I want to draw a sort of local example, because they are easy to talk about. Following the apprehension for crime, the percentage of Māori who are prosecuted is far higher than for the percentage of non-Māori who are prosecuted. For the same crimes Māori are arrested at three times the rate of non-Māori, and here is the example. In the Waiariki electorate there were two similar examples that resulted in two vastly different outcomes. In one incident a Pākehā offender was in a boating accident that caused the death of an acquaintance. This person was discharged without conviction and ordered to pay a fine to St John Ambulance. In the other incident, two young Māori boys were involved in a jet ski accident, resulting in the death of a friend. They were both convicted even though they had participated in a restorative justice process and were close friends of the victim. This conviction will now hang over them for the rest of their lives.

The Tūhoe raids signalled serious flaws in how the police dealt with Māori communities and, thankfully, the police have moved to deal with that, having acknowledged that there were serious flaws in that. And, of course, the foreshore and seabed bill introduced by the Labour Government some years ago—it also acknowledged some serious flaws there. So it is not just about acknowledging that those are there; we have got to do something about it.

For our part, for the Māori Party part, it is that we need to try to keep people out of prison, out of the system, and get them back into the communities. We have raised a number of times through the media the need to look at a system-wide review and the United Nations has supported this by also recommending a review of the degree of inconsistencies and systematic bias against Māori at the different levels of the justice system.

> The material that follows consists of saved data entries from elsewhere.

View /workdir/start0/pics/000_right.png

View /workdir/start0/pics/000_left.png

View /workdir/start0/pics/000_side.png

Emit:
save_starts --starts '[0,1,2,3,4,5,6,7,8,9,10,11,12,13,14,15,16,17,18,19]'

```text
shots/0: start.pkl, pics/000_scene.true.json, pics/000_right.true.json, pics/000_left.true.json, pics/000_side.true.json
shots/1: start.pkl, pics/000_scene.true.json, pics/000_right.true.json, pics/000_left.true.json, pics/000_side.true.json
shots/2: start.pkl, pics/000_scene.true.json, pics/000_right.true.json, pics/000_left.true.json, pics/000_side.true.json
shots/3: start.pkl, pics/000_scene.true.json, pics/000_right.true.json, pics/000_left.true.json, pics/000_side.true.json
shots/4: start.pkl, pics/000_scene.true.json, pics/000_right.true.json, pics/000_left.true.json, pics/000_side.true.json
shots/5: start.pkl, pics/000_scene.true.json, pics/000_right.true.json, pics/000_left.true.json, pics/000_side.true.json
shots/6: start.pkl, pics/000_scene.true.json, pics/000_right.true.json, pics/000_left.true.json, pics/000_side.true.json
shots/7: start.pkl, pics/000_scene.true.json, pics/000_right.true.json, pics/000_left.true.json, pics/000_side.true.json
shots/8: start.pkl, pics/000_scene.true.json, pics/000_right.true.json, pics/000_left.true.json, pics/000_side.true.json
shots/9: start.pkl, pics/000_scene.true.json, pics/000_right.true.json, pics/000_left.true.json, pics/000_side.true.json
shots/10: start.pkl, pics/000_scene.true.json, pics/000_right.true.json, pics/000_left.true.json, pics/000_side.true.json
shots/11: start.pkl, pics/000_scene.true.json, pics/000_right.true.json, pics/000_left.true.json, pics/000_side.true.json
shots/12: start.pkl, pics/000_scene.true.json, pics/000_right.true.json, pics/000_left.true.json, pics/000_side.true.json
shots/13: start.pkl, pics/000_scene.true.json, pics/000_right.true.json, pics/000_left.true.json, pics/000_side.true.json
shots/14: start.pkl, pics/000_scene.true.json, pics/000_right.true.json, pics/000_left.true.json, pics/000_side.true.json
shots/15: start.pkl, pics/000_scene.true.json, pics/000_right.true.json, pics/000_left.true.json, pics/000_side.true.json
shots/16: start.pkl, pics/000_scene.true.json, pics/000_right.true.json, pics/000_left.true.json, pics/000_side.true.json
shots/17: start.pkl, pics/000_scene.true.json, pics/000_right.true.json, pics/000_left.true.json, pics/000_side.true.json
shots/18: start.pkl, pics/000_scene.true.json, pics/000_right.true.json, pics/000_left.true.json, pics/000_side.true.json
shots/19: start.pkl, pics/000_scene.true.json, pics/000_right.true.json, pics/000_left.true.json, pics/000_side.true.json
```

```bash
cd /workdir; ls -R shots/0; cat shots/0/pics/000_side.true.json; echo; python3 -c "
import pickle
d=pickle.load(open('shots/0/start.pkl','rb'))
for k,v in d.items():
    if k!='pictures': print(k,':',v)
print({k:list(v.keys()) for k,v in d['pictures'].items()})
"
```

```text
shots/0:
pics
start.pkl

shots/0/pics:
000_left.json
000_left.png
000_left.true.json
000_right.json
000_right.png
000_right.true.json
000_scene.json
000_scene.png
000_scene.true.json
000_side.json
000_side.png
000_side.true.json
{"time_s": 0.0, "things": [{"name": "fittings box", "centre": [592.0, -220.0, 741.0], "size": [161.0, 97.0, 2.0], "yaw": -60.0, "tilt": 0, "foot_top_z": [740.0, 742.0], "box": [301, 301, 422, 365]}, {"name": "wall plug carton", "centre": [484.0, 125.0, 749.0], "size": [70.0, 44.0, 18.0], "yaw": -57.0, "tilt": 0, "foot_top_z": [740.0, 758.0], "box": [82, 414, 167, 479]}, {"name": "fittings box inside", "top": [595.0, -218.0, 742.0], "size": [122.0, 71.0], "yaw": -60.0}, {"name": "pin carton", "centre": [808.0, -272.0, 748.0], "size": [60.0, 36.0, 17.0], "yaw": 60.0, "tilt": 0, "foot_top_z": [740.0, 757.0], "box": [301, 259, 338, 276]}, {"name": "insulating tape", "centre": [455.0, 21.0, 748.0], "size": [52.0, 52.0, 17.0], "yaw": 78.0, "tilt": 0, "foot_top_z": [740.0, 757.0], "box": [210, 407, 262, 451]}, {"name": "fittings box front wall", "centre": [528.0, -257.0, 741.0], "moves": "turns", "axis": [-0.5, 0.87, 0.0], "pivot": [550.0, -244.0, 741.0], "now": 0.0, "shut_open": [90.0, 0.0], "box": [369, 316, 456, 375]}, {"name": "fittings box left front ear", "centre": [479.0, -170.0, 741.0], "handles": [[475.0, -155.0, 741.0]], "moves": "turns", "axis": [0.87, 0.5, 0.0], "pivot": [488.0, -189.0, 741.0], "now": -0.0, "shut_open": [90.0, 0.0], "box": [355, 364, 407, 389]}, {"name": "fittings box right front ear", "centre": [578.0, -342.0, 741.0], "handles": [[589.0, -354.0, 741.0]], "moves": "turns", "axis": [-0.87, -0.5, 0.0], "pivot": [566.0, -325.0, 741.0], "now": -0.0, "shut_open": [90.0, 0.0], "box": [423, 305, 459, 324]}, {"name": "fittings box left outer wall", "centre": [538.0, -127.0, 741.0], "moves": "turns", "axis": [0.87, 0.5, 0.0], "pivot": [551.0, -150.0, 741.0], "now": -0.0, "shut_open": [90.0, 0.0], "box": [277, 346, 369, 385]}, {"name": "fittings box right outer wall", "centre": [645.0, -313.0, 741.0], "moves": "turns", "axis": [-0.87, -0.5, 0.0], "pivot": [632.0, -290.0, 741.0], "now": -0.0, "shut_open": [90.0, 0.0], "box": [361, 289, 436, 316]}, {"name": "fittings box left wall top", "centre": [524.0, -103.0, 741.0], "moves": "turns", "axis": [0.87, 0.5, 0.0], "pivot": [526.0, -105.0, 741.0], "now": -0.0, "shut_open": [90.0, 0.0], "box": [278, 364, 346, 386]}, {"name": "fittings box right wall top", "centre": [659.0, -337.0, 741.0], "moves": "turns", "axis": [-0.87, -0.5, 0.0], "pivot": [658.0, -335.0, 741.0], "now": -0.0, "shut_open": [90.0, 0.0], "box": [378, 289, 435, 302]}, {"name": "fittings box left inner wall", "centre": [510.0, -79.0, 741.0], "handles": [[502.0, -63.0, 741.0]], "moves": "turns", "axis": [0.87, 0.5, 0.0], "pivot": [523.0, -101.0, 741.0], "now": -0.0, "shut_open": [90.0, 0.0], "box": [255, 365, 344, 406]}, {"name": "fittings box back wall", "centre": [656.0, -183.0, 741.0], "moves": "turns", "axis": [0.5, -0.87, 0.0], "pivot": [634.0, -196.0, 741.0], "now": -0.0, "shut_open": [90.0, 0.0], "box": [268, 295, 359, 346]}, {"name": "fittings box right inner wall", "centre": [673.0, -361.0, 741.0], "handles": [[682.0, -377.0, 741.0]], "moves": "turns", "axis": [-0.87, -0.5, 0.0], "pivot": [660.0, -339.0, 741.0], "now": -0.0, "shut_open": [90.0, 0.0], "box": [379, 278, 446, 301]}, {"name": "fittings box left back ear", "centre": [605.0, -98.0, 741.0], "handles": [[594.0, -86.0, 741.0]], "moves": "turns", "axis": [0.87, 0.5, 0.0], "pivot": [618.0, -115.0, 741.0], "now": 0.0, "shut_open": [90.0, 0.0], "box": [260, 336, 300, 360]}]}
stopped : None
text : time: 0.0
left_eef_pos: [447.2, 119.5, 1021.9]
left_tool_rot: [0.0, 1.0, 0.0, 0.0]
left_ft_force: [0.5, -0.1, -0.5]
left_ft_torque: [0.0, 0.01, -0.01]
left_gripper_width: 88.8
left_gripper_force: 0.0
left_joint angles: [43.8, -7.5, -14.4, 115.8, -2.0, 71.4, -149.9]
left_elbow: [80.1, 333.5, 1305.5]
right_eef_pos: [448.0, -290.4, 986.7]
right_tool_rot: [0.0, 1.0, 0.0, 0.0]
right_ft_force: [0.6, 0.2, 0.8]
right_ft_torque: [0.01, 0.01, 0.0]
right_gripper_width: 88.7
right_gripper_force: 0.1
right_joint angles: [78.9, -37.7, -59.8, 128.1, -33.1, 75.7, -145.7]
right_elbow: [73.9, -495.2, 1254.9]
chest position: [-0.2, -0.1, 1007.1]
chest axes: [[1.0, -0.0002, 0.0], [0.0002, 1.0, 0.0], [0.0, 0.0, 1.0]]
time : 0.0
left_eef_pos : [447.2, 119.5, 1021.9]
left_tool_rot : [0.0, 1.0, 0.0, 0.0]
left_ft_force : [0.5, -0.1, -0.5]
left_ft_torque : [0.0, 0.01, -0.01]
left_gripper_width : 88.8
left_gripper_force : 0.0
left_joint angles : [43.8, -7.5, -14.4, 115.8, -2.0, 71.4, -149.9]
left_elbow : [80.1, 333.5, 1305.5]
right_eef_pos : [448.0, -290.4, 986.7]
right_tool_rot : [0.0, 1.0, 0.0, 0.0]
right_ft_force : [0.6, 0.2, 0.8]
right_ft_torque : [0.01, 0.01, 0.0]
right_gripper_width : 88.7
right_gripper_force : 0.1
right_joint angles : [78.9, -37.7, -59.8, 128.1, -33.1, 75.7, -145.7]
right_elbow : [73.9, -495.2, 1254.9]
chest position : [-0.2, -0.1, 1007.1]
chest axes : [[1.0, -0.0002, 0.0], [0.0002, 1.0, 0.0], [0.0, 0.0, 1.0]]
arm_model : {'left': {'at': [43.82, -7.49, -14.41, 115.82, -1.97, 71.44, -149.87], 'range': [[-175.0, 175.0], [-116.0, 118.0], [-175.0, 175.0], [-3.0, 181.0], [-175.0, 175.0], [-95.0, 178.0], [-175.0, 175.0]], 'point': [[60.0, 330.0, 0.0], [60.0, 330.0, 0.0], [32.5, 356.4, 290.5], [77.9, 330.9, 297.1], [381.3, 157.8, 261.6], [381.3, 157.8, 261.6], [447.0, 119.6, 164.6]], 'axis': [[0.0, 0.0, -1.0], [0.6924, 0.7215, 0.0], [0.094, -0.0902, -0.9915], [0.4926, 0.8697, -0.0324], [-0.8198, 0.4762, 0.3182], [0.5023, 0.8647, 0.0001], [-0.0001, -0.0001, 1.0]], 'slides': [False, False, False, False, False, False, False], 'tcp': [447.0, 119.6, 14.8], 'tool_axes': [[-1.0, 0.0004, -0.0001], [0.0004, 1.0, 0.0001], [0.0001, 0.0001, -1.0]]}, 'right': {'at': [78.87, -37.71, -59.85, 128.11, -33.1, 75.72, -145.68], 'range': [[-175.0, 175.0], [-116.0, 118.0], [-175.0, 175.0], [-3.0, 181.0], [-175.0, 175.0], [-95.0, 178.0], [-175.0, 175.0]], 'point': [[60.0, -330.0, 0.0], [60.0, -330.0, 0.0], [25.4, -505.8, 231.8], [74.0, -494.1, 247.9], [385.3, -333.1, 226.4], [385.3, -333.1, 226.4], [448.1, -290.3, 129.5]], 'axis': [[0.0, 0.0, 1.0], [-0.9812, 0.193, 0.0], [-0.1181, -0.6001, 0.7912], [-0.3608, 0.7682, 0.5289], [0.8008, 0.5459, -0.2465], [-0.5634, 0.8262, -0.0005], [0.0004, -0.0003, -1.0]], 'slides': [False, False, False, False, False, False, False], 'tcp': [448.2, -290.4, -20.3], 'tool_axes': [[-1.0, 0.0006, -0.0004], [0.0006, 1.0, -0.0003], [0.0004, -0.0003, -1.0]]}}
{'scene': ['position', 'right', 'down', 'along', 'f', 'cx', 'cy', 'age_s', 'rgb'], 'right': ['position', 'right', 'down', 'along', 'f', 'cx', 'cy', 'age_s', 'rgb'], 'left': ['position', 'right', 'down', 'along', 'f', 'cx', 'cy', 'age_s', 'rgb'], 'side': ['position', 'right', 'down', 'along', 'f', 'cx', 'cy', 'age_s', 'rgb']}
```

Minister Sharples has also established Whare Ōranga Ake, and he is also working constantly with other Ministers to advance programmes that work to address the issues of offending such as Drivers of Crime, a youth justice plan.

And we are doing some good things: rangatahi court, which is an awesome initiative, and community law forums—we need to develop those further. So we want to work with iwi and whānau to reduce Māori imprisonment and find a better way to go. We want to search for creative and integrated solutions to root causes that cause the disproportionate rates of Māori who are locked up in prisons.

In the short term and until this transformation occurs, the Māori Party would, firstly, like to throw out that stink three strikes legislation—get it out of here—extend the Whare Ōranga Ake to every State prison, initiate computers in cells to foster literacy and numeracy, support whānau focus on alcohol and drug addictions, and we would also reintroduce preferred lawyer status in legal aid.

In the end, what we would like to do is shut down the Independent Police Conduct Authority and establish an anti-corruption commission. We believe that those are some of the answers that might deal moving forward, at least in a small way, with the issues that we have around institutional racism in Aotearoa.